Diskusi ini mengungkap bahwa sektor perhutanan, pertambangan dan perikanan sama-sama memiliki kerentanan dalam penegakan HAM pada aspek regulasi, lingkungan, dan aspek ketenagakerjaan. Ini adalah masalah struktural yang membutuhkan tidak hanya rekomendasi ataupun himbauan, mengingat efeknya dapat langsung menentukan hidup seseorang atau suatu komunitas yang terlibat di dalamnya, atau yang berada di dekatnya.
Merespon situasi hubungan bisnis dan HAM di Indonesia, pemerintah menunjuk Kementerian Hukum dan HAM RI sebagai national focal point bisnis dan HAM sejak 2021. Kemenkumham sudah membentuk Gugus Tugas Nasional untuk Bisnis dan HAM di Indonesia yang salah satu tugasnya adalah menyusun Strategi Nasional Bisnis dan HAM (STRANAS BHAM) di Indonesia. “Kita sedang menunggu kerangka kebijakan bisnis dan HAM di Indonesia, menunggu dapat restu dari Kementerian Sekretariat Negara lalu Perpresnya disetujui oleh Presiden”, tutur Hajerati, Direktur Kerja Sama HAM Kementerian Hukum dan HAM RI.

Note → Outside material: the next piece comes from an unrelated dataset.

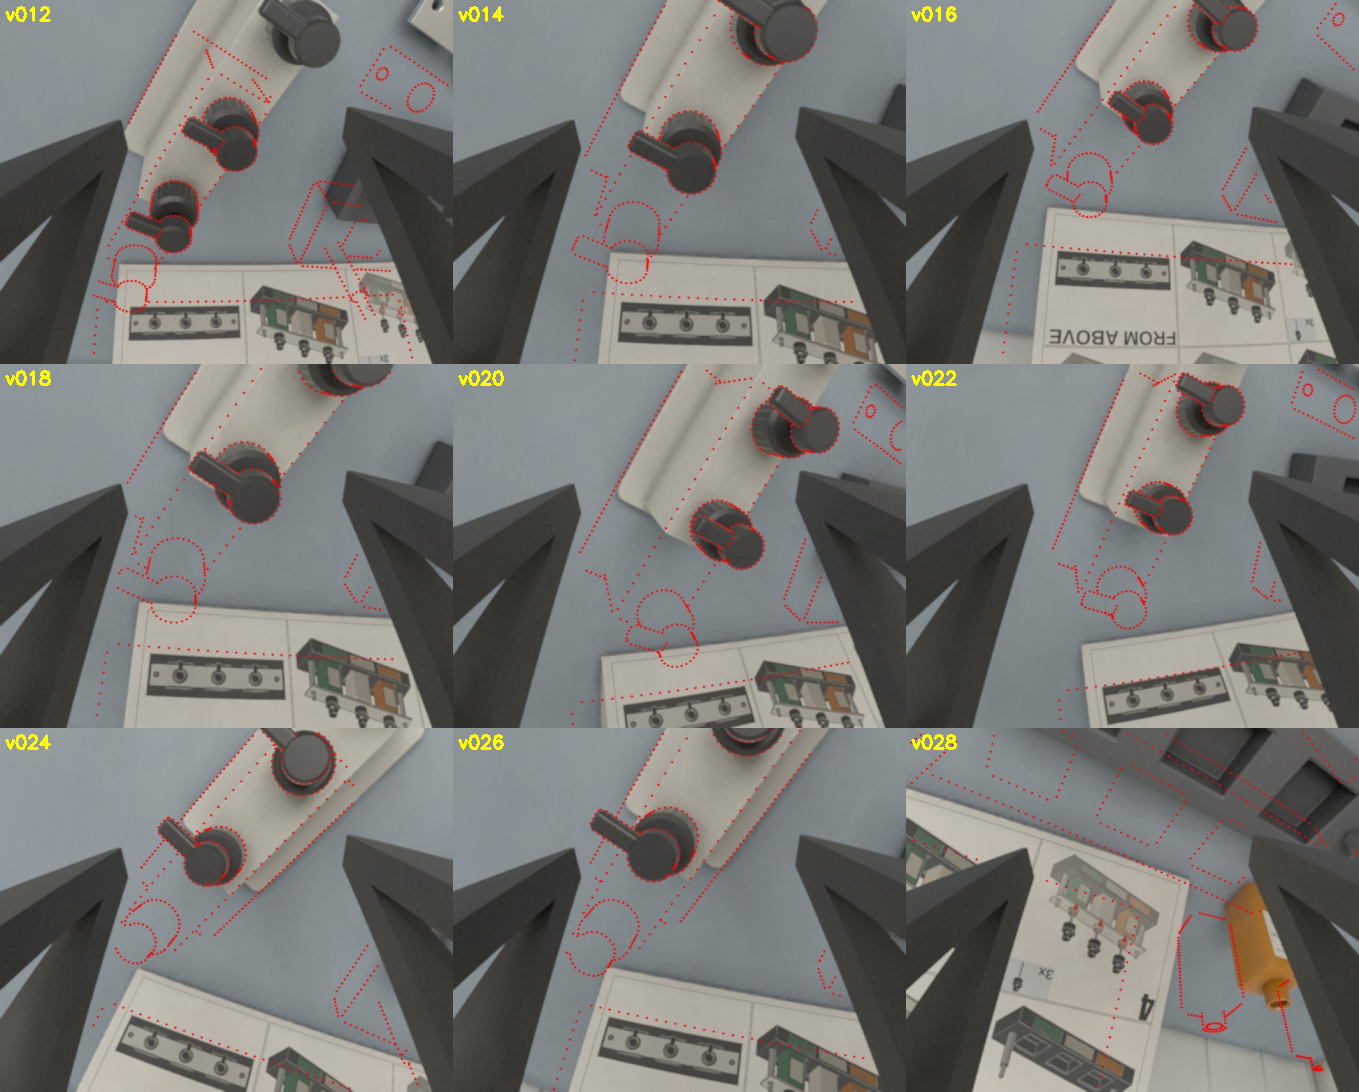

Lebih jauh Hajerati menjabarkan, upaya lain yang telah dilakukan pemerintah di antaranya adalah membangun aplikasi PRISMA untuk membantu pelaku bisnis mengevaluasi kebijakan dalam perusahaannya apakah sudah menegakan prinsip HAM berdasarkan pedoman internasional yang disebut sebagai United Nations Guiding Principles (UNGPs) on Business & Human Rights. Aplikasi ini bersifat voluntary self assessment dan sudah dipakai oleh beberapa perusahaan BUMN.
Darurat pelanggaran HAM dalam sektor korporasi di Indonesia mendesak adanya reformasi regulasi HAM dalam bisnis yang menyeluruh dari tingkat pusat hingga daerah. Pengesahan Perpres Strategi Nasional Bisnis dan HAM diharapkan dapat menjadi langkah konkret paling awal untuk menjaga penegakan HAM dalam bisnis di Indonesia.
Meskipun draft sudah dinyatakan final dan sedang menunggu persetujuan izin prakarsa dari Kementerian Sekretariat Negara, masyarakat sipil mendorong perlunya rancangan Stranas BHAM untuk dikaji bersama dan memastikan substansinya sejalan dengan Prinsip-Prinsip Panduan PBB tentang Bisnis dan HAM.